Ergens in het najaar van 1986 heb ik een aantal woorden gewisseld met
Andy Scharmin. Al is gewisseld niet helemaal het juiste woord. Ik was
een brugpieper en Scharmin zat in het laatste jaar toen we elkaar
troffen in de kleedkamer van de gymzaal onder de ogen van al onze
klasgenoten. “Hee, boer Harms!” zei hij tegen mij. Waarschijnlijk was
mijn tongval zelfs voor Haaksbergse begrippen nogal Twents. Als bleue
brugsmurf leek het mij het meest wijs om maar niks terug te zeggen en
slechts nauwelijks zichtbaar te knikken. Ik kende Andy Scharmin overigens niet. Een
jaar later brak hij door bij FC Twente en herinnerde een klasgenoot mij
aan deze dialoog die ik – met terugwerkende kracht – met een bekende
voetballer had gevoerd.
Andy’s jongere broer Patrick zat ook op dezelfde school. Ik zat
inmiddels in 3 havo toen ik hem op een mooie, zonnige lenteochtend
vrolijk lachend door de schoolgangen zag ouwehoeren. Hij kwam zelfs naar
me toe en vroeg naar een klasgenote van me. Dit keer durfde ik wel te
antwoorden. Geloof ik. Wat ik me beter herinner is wat ik toen dacht.
Ja, natuurlijk. In hém zijn ze wel geïnteresseerd, die verwaande meiden
uit mijn klas, die hun neus ophalen voor een jaargenoot.
Op diezelfde dag voltrok zich het noodlot voor de familie Scharmin.
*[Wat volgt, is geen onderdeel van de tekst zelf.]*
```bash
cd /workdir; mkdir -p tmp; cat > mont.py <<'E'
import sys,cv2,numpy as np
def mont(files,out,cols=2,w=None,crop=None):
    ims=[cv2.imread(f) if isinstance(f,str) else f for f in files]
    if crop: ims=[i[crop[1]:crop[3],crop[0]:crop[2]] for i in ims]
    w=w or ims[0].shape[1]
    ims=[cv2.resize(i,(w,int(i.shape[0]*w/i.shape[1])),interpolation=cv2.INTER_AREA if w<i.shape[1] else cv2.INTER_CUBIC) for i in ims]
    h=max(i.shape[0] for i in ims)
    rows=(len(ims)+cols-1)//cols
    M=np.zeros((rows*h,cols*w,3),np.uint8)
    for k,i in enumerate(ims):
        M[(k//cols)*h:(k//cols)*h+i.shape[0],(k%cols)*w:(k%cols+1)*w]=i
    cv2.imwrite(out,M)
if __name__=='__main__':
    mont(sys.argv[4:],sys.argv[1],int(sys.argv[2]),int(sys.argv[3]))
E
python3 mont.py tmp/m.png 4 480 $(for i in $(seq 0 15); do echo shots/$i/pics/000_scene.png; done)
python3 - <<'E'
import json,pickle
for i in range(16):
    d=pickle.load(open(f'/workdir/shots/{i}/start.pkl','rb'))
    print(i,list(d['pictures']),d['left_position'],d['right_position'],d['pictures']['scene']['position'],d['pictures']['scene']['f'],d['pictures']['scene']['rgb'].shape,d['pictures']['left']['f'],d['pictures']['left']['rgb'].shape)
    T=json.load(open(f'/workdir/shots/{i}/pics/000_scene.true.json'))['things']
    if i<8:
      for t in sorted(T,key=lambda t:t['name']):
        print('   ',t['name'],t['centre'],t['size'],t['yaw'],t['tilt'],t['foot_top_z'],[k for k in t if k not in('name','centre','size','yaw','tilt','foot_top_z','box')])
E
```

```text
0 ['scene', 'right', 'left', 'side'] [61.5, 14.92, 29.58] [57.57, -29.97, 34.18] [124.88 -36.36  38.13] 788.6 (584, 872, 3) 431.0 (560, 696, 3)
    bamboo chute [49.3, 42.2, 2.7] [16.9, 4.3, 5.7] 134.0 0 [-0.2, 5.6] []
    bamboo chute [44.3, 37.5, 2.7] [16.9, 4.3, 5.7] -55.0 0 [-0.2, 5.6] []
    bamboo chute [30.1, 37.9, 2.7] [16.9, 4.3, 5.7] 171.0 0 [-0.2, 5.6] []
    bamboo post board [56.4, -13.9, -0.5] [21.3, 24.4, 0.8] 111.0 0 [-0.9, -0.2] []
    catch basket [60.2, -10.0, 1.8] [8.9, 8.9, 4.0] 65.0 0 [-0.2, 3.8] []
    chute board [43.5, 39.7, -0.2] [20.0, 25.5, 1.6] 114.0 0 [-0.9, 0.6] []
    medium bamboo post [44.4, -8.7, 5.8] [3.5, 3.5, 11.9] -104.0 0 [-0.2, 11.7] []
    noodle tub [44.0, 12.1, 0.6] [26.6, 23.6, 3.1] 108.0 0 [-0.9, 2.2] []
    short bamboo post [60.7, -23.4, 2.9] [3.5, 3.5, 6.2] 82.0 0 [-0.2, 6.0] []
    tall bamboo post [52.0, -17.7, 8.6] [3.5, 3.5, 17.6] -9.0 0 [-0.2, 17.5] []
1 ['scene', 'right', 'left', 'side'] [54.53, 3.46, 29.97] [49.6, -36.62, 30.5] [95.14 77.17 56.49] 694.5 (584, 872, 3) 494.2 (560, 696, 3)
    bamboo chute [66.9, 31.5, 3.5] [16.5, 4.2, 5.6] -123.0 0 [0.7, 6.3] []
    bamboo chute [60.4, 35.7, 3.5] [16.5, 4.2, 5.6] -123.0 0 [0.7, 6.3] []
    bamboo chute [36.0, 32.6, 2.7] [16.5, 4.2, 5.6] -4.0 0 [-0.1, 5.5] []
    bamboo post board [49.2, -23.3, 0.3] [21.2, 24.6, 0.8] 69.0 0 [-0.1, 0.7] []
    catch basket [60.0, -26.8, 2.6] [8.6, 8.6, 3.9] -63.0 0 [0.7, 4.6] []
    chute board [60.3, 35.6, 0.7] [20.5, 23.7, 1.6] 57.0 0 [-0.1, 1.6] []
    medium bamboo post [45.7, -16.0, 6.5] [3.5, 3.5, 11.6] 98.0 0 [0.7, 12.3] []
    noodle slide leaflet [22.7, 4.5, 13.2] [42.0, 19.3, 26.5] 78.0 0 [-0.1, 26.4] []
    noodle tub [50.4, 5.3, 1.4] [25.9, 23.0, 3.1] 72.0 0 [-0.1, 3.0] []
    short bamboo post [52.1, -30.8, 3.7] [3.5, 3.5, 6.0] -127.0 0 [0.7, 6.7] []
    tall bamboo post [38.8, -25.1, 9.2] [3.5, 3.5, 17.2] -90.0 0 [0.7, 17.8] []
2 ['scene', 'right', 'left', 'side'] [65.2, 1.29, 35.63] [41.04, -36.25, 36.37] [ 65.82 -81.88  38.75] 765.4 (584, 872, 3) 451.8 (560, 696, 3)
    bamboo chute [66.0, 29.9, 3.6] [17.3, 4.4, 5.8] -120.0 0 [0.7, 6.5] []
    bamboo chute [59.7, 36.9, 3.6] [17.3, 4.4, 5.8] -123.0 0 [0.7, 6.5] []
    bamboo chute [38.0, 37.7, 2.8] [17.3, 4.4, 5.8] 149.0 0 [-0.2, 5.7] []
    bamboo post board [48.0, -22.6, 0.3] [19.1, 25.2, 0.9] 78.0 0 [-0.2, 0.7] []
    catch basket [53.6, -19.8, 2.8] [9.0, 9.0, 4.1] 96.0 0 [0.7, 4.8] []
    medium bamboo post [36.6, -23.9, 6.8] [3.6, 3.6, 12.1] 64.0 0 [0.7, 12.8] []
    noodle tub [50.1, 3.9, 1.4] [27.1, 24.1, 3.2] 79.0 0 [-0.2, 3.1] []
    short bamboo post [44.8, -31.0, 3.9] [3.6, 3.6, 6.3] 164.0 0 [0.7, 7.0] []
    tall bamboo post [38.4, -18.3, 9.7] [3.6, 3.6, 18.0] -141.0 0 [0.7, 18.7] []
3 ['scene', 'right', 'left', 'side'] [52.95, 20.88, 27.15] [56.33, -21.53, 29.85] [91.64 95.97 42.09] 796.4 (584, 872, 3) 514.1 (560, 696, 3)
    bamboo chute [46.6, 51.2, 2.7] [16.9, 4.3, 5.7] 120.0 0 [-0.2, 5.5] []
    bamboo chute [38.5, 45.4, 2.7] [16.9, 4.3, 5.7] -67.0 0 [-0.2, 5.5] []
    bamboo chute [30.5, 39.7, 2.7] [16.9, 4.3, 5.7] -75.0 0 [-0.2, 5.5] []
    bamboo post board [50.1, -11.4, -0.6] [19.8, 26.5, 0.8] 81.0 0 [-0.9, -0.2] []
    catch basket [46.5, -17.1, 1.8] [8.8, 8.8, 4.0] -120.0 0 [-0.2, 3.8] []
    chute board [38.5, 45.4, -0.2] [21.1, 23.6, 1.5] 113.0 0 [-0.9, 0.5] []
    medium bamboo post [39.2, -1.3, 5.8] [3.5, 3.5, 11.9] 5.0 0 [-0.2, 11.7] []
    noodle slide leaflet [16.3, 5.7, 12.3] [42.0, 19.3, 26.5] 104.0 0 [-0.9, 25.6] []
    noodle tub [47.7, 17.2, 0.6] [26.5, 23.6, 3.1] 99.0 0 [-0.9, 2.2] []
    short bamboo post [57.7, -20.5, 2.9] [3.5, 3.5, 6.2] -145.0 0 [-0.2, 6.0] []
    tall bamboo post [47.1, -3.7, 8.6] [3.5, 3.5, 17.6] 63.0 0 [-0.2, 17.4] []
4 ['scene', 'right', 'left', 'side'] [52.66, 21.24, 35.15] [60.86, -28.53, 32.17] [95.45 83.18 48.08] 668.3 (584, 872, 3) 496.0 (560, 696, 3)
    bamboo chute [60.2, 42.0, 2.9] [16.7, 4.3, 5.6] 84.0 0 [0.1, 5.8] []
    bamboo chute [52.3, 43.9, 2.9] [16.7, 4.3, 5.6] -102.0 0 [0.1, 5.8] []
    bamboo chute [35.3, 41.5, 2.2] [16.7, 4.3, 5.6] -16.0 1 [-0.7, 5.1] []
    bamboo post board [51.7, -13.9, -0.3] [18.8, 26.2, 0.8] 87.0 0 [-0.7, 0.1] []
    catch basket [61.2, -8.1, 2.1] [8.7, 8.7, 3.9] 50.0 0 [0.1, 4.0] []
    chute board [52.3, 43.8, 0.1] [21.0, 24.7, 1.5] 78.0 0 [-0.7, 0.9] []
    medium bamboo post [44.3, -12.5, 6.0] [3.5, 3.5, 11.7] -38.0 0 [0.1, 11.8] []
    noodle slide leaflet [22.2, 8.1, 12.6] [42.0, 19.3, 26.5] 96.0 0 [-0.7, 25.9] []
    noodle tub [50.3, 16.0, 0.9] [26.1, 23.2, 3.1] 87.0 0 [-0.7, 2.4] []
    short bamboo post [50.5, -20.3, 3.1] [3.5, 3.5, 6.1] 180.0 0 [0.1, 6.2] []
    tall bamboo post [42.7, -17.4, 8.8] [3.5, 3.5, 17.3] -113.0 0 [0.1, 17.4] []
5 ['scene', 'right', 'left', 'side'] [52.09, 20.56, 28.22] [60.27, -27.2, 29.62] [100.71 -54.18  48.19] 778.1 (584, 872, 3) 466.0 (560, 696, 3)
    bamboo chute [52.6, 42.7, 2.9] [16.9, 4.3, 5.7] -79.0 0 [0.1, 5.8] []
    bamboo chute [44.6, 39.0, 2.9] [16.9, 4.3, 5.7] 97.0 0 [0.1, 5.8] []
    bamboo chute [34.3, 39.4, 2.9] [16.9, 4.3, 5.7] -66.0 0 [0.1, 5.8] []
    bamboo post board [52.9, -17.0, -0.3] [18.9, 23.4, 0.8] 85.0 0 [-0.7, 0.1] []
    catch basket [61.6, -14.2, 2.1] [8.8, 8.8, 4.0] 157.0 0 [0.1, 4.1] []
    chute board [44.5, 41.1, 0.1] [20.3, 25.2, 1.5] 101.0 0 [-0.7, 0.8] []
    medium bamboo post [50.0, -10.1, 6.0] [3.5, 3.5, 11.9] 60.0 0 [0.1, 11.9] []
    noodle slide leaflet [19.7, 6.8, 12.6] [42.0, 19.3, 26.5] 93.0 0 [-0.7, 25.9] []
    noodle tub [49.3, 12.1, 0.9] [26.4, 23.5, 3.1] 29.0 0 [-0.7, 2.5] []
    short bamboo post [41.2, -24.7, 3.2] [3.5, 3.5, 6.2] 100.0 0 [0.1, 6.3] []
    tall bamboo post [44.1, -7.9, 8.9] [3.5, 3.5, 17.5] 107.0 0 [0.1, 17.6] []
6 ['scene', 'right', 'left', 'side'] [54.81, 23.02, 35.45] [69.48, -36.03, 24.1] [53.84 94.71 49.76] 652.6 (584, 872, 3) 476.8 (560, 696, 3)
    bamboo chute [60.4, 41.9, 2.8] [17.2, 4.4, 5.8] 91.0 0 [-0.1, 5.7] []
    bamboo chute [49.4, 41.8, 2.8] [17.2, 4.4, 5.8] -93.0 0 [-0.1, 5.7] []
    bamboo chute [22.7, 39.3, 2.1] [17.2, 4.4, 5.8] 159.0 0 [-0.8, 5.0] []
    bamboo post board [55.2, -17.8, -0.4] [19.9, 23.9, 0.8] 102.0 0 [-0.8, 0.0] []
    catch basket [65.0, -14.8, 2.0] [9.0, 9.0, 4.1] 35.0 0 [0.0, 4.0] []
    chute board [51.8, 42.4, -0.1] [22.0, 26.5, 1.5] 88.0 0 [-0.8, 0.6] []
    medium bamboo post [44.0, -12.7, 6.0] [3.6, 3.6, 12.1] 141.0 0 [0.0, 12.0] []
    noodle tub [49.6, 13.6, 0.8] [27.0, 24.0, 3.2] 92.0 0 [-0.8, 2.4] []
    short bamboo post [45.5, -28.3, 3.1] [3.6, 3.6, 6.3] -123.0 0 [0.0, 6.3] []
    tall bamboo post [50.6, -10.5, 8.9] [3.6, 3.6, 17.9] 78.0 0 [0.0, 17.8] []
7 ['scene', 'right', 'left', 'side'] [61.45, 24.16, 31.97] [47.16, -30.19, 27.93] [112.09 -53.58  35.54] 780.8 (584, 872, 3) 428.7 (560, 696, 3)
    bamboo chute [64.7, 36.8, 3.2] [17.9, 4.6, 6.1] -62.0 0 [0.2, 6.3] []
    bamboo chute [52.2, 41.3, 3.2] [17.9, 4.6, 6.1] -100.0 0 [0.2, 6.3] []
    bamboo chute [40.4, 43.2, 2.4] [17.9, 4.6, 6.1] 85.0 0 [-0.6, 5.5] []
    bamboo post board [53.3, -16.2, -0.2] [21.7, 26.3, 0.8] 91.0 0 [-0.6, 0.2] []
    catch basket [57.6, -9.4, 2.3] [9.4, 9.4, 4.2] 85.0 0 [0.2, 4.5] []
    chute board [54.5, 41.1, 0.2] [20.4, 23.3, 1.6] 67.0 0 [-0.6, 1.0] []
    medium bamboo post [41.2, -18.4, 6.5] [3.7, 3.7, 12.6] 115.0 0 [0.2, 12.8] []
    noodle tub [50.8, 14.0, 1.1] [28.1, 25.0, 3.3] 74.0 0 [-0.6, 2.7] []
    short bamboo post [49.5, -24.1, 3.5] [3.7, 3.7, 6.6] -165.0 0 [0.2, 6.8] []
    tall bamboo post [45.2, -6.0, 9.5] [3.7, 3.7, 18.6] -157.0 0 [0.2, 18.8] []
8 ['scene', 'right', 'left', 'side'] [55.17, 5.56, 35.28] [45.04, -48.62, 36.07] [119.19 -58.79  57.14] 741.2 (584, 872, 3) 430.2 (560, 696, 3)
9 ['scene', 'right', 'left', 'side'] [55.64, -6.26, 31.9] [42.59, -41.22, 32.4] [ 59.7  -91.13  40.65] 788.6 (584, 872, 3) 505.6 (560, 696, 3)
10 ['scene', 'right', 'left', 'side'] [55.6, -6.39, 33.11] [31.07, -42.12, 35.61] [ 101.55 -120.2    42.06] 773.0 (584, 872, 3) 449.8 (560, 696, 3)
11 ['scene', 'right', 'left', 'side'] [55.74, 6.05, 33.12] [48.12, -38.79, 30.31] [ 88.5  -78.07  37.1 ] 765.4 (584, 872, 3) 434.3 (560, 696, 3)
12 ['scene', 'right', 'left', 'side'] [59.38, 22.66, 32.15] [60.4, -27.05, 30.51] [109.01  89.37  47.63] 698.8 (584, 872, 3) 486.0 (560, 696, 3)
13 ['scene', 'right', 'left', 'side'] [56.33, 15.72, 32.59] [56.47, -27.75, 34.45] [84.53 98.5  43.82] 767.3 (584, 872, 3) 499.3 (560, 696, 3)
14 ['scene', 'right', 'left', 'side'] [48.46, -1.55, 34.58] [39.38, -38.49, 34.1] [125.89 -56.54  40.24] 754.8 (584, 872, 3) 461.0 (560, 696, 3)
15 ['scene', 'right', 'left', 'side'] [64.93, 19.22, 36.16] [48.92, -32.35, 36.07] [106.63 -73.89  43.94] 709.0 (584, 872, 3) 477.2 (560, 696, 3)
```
Patrick’s broer Andy, zijn moeder en tante en nog 173 andere passagiers
vonden de dood bij de SLM-ramp in Suriname. Toen ik het nieuws laat in
de middag vernam moest ik direct denken aan de vrolijke, uitgelaten
Patrick Scharmin in de schoolgangen en de verschrikkelijke wending die
zijn dag genomen moet hebben. Het verhaal van Patrick Scharmin is
vastgelegd in het beklemmende boek Eindbestemming Zanderij, dat Iwan Tol
schreef over de ramp door de ogen van het Kleurrijk Elftal. Toen ik het
las kreeg ik – met mijn eigen herinneringen nog scherp in het geheugen –
kippenvel over mijn hele lijf.
“Het viel me op dat de bomen zo mooi in bloei stonden, terwijl ik
daar normaal geen oog voor had. Op de een of andere manier maakte ik die
dag heel bewust mee. Op school was ik uit de les handelskennis
gestuurd, nota bene door mijn favoriete leraar. Maar in de kantine werd
een bierpomp geïnstalleerd voor een schoolfeest, dus het was dikke pret.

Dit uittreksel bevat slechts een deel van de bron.